In addition to our own research, a major part of HSAC is the discussion of other projects in the sports world. Steven Levitt (of Freakonomics fame) and Kenneth Kovash recently released a working paper on game theory in the NFL and MLB.
National Bureau of Economic Research (summary)
National Bureau of Economic Research (working paper)
Last week, we discussed the baseball part of the paper. For other summaries of the paper, please see the following articles:
This week, we will consider the football part of the paper. After our discussion, we will post the HSAC analysis of the paper. Stay tuned…
The baseball portion of the analysis has very serious flaws, starting with the fact that they calculate OPS incorrectly. The result is that walks are severely undervalued (even more than in actual OPS), which in turn makes breaking pitches appear more effective than they truly are (because they lead to more walks).
More importantly, focusing on PAs that end on a given pitch also provides a very inaccurate read on outcomes, as sabermetricians have long understood. The authors do also look at subsequent outcomes, but that too can be misleading. The correct approach is to look at all outcomes on/after a pitch.
For good discussions of there problems, see the Sabermetric Research discussion: http://sabermetricresearch.blogspot.com/2009/09/game-theory-study-on-pitch-selection.html, and also discussion at The Book blog: http://www.insidethebook.com/ee/index.php/site/comments/game_theory_on_pitch_selection/
As it stands, the paper really tells us nothing about whether pitchers are optimizing their pitch selection.
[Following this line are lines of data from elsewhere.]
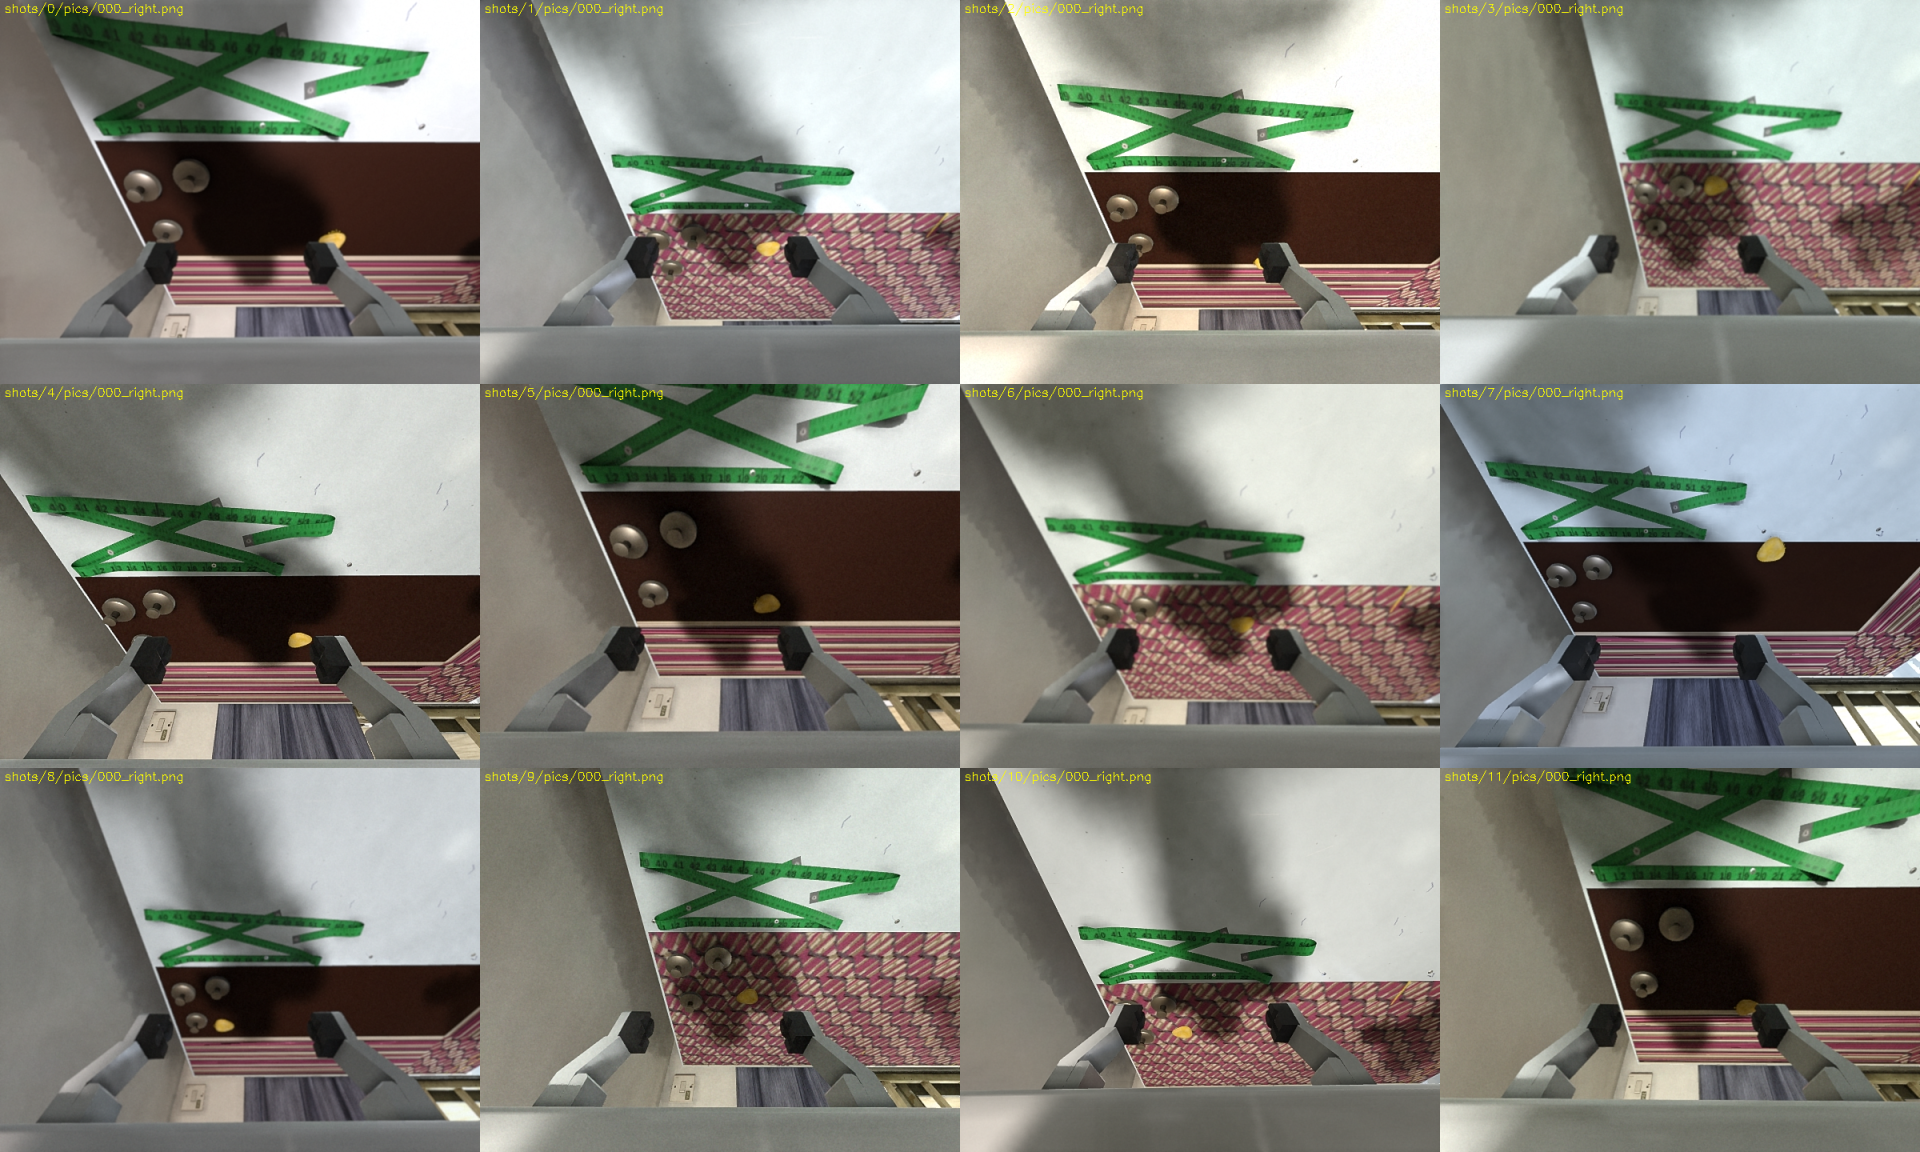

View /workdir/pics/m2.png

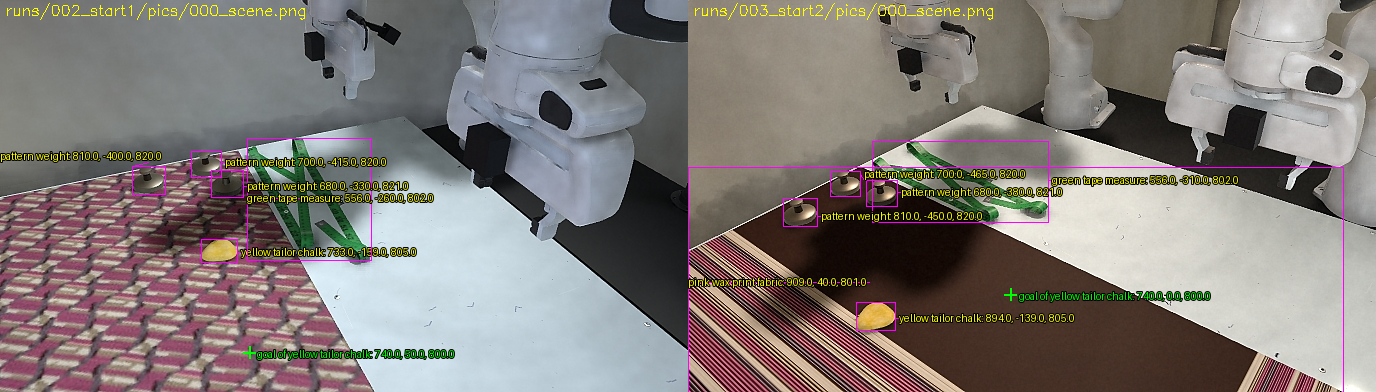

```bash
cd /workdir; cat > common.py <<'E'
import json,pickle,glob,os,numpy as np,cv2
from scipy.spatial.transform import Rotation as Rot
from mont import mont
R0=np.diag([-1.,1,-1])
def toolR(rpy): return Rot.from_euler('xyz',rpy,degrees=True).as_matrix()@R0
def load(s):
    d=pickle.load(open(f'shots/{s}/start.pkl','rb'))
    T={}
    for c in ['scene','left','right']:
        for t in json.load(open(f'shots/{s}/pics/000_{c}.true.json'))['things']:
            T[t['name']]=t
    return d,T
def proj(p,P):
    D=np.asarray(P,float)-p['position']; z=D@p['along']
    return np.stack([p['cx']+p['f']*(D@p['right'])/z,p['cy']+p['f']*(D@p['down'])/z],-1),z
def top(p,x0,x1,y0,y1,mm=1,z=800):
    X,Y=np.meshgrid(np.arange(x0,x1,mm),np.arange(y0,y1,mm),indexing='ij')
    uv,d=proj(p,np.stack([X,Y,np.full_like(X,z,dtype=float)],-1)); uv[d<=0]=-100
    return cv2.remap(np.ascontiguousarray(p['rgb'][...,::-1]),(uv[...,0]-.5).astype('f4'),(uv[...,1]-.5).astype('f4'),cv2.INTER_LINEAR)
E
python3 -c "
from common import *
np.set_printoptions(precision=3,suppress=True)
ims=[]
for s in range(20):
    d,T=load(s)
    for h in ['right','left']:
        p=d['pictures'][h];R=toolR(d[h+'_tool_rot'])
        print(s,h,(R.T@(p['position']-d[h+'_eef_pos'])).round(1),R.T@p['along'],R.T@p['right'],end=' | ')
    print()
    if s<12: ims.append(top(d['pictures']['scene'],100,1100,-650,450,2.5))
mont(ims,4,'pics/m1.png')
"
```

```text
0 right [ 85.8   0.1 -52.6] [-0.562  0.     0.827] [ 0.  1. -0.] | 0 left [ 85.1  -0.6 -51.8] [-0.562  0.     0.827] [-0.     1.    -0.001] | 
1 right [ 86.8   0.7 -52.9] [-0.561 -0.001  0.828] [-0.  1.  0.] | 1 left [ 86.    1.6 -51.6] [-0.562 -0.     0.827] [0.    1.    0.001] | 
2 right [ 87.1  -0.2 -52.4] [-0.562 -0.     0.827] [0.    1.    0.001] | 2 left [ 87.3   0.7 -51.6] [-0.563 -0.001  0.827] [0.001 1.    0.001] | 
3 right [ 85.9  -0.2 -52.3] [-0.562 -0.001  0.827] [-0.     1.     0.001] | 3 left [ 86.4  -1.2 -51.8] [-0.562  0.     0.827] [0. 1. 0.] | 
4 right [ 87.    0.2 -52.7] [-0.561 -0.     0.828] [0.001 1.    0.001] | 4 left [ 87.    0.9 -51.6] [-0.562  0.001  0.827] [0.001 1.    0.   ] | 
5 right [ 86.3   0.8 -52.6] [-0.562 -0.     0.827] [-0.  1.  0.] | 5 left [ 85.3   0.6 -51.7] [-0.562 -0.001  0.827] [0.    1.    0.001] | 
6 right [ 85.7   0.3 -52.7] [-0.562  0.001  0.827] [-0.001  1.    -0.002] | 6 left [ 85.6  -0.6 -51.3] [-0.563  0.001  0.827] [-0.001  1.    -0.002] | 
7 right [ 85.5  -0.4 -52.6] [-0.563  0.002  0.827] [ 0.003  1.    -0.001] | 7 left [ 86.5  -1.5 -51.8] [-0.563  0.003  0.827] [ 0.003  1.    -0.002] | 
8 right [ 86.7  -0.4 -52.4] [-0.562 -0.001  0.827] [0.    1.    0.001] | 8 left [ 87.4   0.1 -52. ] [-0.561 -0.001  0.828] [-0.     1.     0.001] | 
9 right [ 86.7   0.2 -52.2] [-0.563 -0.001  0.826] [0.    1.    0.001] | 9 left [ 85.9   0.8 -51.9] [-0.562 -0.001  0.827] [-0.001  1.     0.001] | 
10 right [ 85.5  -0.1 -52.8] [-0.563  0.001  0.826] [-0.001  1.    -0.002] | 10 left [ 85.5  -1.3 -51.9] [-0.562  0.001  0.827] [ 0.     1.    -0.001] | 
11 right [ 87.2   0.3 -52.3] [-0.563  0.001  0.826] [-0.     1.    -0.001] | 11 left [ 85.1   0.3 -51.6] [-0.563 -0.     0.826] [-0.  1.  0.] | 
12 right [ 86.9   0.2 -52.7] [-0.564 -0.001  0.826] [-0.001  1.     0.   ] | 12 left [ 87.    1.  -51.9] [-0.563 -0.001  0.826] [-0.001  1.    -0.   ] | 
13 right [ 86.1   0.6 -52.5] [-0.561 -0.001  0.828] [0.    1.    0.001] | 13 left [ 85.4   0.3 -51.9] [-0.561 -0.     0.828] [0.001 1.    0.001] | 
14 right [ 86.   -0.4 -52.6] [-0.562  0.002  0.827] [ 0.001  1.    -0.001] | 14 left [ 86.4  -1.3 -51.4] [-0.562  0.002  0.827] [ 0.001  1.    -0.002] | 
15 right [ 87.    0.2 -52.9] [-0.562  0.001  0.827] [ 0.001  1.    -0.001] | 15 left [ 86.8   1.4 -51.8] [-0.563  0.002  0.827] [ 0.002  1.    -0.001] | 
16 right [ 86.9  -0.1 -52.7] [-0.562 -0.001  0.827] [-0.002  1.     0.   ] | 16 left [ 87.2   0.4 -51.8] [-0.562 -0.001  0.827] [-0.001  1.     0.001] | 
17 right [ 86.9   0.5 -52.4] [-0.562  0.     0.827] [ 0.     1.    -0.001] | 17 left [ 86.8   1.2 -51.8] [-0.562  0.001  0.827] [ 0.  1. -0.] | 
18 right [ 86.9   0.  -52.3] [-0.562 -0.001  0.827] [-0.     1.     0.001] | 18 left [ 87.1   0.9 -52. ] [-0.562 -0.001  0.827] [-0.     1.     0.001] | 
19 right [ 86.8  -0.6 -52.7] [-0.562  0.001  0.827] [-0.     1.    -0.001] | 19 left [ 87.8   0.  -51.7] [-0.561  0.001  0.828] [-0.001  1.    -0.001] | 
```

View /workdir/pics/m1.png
You can also find a good discussion of the football analysis here:
Very good points, Guy. We brought up the OPS issue during our discussion. As you imply, even if they calculated OPS correctly, they would still be undervaluing walks. We wondered whether the entire result would disappear if they used linear weights.
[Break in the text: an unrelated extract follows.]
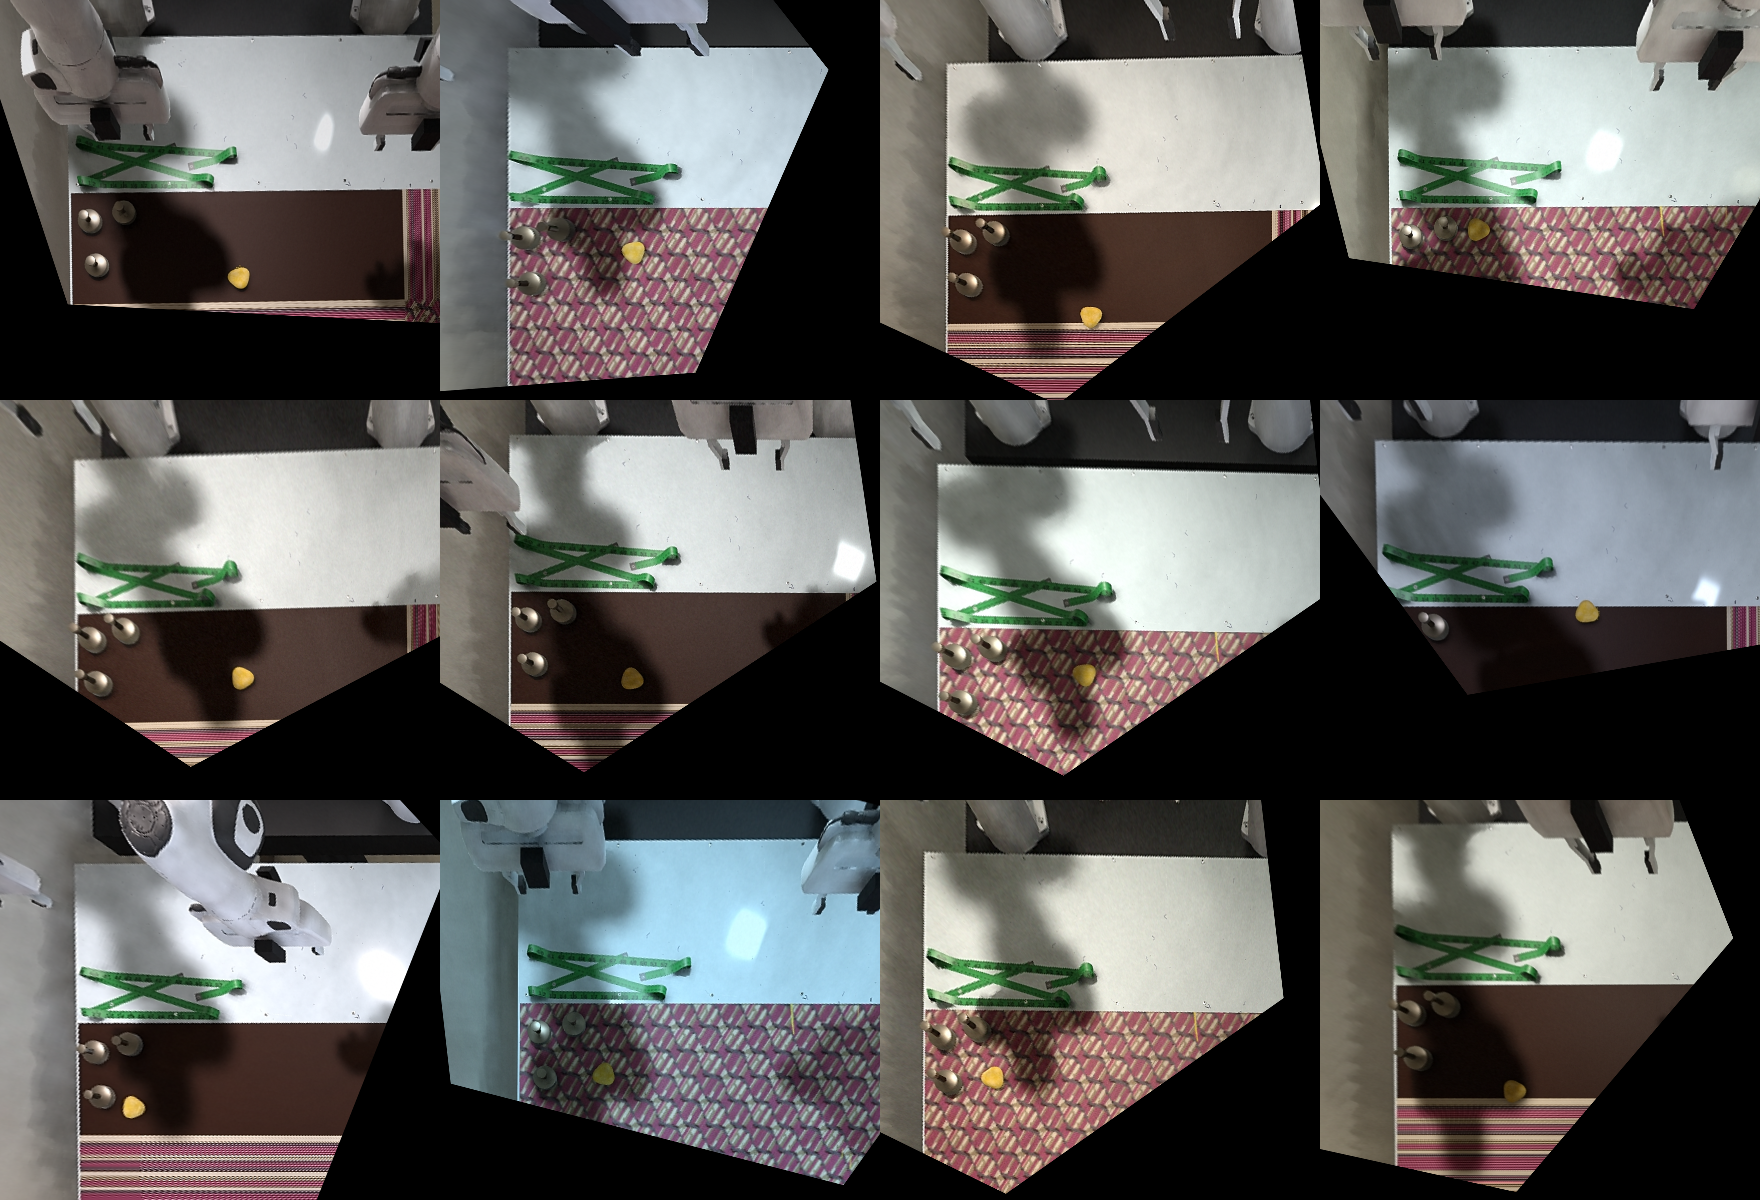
I have sort of lagged on posting our notes, but I will get them up there this weekend. Thanks for checking out the site and thanks for the links.
If you look at the Book Blog discussion, you’ll see that Mike Fast put together some data using linear weights and “through counts”, i.e. all outcomes combined whether on or after the pitch. Most of the anomaly disappears, except on 2-strike counts. My guess is that once we controlled for platoon effect, the result would completely disappear (because pitchers throw more breaking balls on 2 strikes when they have platoon advantage), but I can’t say for sure. Hopefully, Mike will write up his results at some point.